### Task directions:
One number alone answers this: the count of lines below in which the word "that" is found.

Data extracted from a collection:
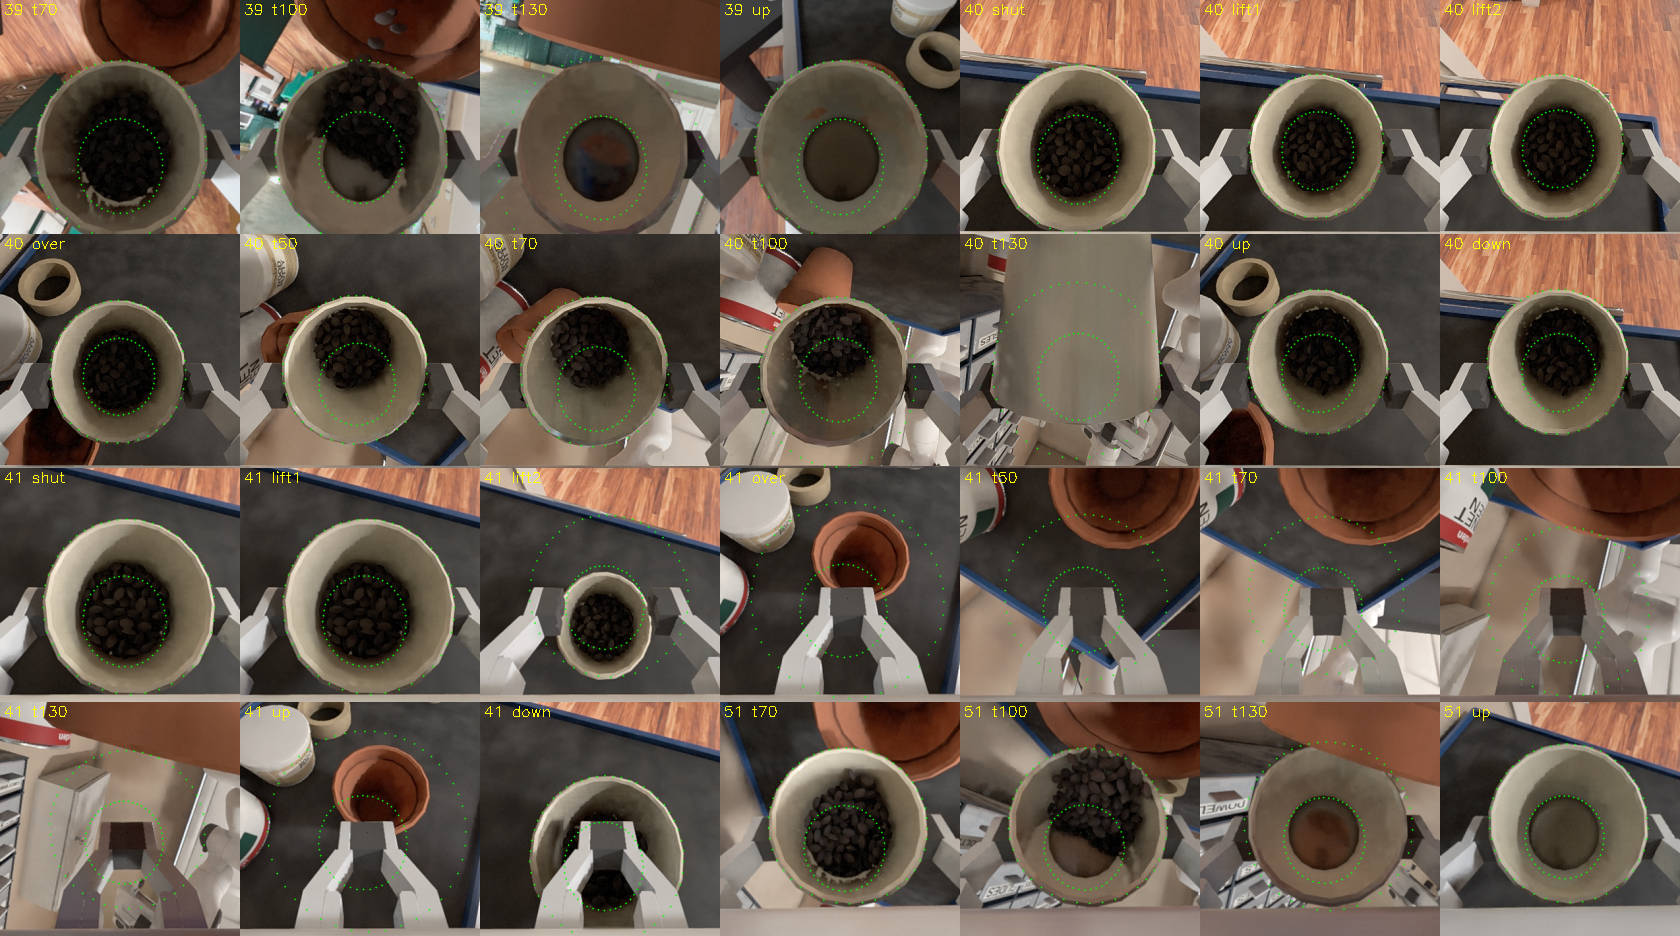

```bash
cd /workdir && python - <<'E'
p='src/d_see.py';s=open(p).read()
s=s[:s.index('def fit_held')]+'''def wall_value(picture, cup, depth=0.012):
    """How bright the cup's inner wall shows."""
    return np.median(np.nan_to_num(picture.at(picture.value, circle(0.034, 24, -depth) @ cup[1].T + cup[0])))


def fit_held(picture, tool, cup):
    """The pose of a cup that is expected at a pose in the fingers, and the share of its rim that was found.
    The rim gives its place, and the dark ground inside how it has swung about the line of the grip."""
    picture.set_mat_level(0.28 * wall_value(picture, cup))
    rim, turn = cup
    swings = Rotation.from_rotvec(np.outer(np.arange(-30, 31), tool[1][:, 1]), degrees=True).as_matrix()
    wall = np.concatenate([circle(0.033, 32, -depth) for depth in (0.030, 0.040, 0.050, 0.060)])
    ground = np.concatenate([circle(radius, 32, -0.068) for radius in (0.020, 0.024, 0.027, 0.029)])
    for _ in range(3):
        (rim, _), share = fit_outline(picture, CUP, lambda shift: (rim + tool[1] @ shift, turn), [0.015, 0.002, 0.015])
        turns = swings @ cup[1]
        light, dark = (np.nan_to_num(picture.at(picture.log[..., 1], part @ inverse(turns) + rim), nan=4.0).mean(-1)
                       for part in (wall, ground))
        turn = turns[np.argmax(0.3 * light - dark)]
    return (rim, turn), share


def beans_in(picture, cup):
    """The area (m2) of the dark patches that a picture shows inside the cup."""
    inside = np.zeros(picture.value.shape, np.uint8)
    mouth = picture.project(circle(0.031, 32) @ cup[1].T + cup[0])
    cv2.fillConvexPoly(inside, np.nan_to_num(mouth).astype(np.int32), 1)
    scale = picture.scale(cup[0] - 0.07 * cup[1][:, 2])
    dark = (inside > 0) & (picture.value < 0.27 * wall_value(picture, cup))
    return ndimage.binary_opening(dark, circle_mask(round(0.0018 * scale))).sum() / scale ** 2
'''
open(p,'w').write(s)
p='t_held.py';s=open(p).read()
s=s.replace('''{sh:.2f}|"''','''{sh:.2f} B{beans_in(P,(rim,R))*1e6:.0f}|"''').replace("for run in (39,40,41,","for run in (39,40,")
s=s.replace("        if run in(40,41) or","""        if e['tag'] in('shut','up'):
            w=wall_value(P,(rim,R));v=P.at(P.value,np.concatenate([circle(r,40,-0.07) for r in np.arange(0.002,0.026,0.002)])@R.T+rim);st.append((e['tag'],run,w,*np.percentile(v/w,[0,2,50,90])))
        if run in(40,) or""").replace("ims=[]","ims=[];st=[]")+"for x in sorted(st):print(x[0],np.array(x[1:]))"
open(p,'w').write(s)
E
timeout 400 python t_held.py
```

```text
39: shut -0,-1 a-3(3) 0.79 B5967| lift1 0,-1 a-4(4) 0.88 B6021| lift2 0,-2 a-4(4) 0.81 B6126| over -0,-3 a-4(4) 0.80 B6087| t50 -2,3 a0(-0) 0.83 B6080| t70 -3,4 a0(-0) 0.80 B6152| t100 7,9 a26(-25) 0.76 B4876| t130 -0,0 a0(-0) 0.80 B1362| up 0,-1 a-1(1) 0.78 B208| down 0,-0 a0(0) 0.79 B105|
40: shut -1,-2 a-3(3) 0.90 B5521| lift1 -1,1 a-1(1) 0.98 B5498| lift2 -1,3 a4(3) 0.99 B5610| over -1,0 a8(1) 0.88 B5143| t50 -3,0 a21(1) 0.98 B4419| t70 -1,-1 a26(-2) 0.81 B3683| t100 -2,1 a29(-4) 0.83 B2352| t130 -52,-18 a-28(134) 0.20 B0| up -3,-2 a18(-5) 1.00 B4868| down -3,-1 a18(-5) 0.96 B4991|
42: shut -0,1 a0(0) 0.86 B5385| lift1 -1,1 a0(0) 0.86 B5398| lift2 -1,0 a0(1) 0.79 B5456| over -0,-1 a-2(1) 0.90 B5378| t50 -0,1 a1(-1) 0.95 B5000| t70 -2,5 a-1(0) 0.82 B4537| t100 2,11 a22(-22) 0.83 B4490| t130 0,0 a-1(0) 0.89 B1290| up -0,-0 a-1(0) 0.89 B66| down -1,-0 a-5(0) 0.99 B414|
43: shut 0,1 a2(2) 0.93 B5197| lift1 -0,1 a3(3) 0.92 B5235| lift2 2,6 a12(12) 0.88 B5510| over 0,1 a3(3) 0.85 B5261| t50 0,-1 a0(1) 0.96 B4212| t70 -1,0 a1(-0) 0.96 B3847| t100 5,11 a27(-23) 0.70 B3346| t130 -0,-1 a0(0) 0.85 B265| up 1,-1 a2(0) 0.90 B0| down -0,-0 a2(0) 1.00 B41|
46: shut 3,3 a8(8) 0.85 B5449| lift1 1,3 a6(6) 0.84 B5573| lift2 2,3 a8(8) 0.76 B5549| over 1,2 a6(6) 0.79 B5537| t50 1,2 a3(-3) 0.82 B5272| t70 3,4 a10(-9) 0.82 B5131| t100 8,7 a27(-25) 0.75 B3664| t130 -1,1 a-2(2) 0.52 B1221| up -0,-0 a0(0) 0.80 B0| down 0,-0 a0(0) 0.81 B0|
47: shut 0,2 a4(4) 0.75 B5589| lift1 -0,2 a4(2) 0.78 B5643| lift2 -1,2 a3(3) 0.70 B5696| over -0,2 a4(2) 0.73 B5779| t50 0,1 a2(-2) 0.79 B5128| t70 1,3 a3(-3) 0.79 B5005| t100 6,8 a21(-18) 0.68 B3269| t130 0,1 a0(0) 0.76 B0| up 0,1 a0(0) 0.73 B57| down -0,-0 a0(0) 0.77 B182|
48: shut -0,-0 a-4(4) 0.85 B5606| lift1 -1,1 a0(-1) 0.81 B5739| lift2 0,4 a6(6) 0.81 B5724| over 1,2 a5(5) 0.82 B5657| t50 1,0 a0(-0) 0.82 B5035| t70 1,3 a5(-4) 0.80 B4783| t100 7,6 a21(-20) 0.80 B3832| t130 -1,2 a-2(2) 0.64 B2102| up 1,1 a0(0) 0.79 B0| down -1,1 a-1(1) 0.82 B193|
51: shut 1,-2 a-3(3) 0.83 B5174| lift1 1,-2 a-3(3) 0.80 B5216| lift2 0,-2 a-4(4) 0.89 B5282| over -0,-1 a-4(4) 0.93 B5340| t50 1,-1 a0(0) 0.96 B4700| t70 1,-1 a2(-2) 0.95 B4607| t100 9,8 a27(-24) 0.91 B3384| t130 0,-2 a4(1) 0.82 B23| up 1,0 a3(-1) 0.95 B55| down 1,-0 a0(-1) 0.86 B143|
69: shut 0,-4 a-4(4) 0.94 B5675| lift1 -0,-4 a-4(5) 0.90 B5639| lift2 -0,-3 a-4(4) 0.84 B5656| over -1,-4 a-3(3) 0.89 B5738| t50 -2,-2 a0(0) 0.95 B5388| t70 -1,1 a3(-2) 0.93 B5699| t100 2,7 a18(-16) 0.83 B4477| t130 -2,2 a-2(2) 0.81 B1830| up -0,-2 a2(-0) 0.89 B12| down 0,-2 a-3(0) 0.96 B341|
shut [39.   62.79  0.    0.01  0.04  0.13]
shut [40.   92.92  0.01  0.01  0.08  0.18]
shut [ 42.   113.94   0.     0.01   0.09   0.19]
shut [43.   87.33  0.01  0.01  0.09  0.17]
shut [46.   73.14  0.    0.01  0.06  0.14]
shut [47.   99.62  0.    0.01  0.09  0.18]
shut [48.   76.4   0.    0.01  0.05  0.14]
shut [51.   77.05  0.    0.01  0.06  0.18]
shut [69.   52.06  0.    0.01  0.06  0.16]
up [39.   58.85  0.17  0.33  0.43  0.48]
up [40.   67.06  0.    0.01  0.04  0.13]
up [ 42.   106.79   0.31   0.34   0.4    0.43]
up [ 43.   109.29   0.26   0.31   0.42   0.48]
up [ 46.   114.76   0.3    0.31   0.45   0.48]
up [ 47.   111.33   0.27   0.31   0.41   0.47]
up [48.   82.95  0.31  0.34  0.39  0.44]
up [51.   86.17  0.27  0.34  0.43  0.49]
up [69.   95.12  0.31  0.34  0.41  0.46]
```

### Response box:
2